Thursday, May 21, 2015

Visiting a preschool

My oldest one went to visit her preschool last week. I think that I was more nervous than she was. Mainly I was anxious to see who would be in the same class with her. I had written down some names when we filled in the application. To my relief all four names were there in the list of her class. This preschool group would be the biggest one in the schools's history: 94 kids (born 2009). They had divided them into four classes.

My daughter is shy. The only way she agreed to join the other kids in her class when I took her to her kindergarten friends and asked her to hold her hand. She was the most familiar person to her since they see each other almost every day. She was  also the only one from her kindergarten group that was in the same class. Three other girls had been assigned to another class. The other kids that I had wished to be in the same class with her had been in a kids' club with her a year ago. We still saw once and a while. I know their families well and we are friends. But since my daughter doesn't see them often, she feels shy with them.

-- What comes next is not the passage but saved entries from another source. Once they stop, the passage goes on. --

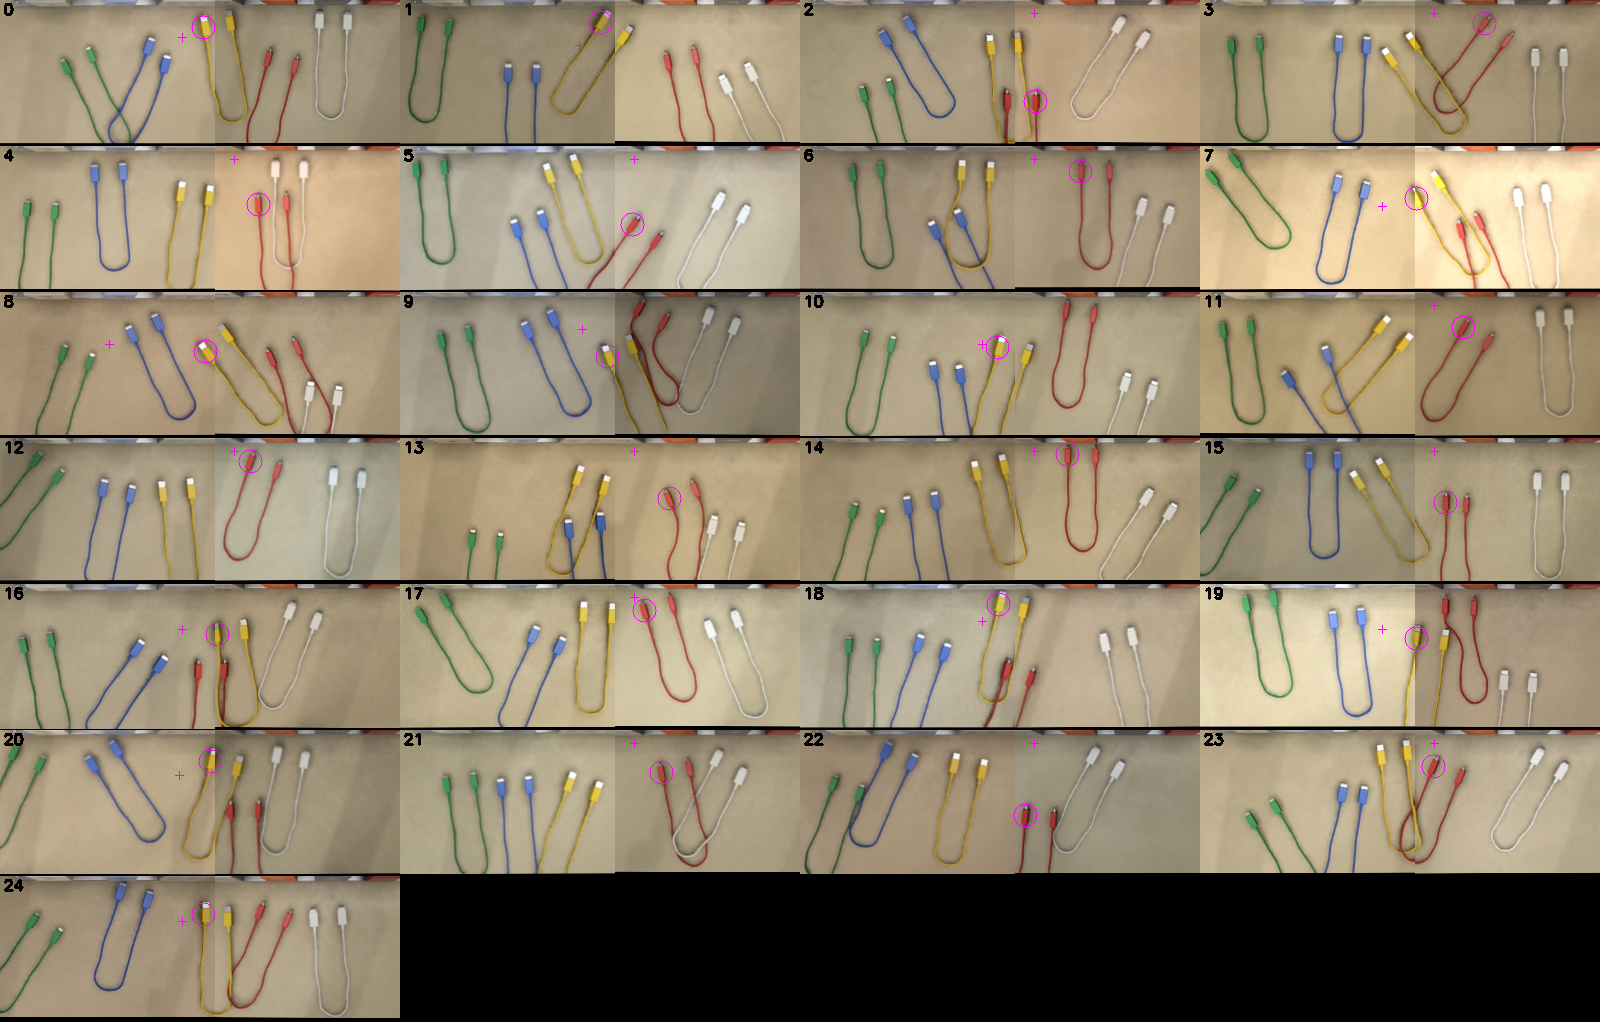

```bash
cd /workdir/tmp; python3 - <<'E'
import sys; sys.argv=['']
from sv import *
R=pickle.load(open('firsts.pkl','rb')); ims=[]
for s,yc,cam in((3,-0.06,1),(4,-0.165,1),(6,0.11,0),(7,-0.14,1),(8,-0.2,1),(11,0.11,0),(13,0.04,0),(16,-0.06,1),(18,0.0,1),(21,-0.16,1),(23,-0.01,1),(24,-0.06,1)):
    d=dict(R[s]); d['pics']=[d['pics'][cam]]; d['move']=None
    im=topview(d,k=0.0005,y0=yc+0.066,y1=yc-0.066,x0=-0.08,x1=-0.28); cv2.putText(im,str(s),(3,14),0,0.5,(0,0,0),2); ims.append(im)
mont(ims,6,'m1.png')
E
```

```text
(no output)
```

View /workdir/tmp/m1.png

Anyways, everything seemed great. The only think that I wondered was that the class had 24 kids: 18 boys and 6 girls... That's quite a lot boys for a teacher. It is a good thing that there will be two adults in the class: a teacher and a school helper.

Next day I got this sms from my daughter's kindergarten friend's Mom where she told that she had switched her daughter to the class where the three other girls from the kindergarten group were. I felt...terrified... How about my daughter... How is she going to feel about this. The other mother suggested that I would also request if my daughter could change her group...

I felt confused... This was exactly the situation that I had not wanted to be in when I would need to be choosing friends for my child... At least, that is how I felt. I felt that the responsibility was too heavy... I knew that my daughter would feel more comfortable starting her preschool with the kids that she had played with this year. But on the other hand, the other kids that I had hoped to be in the same class represented the same values as our family. In ten years I would rather see my daughter hanging out with them. I prayed for wisdom. I had heard that these same groups would continue when the kids would go to school next year...

When I went to pick up our kids from the preschool, I felt nervous. How could I tell my daughter that her friend would not be in her class next fall... She had been so happy that at least she had been there from her kindergarten group... I told her. She looked angry at me and said: "Why not? She said!" A few seconds later she said, "okey," And after that she didn't mind the whole thing. I think that the reason was that none of those kindergarten girls are her "best friend". They are "just friends". Her best friend is her cousin. And if her cousin can't be there, it doesn't really matter. She will make new friends or re-bond with the old ones.

How often we Moms worry about our kids and make plans for them. Some times the responsibility feels heavy. We could just relax and enjoy the ride trusting that the matter are in God's hand.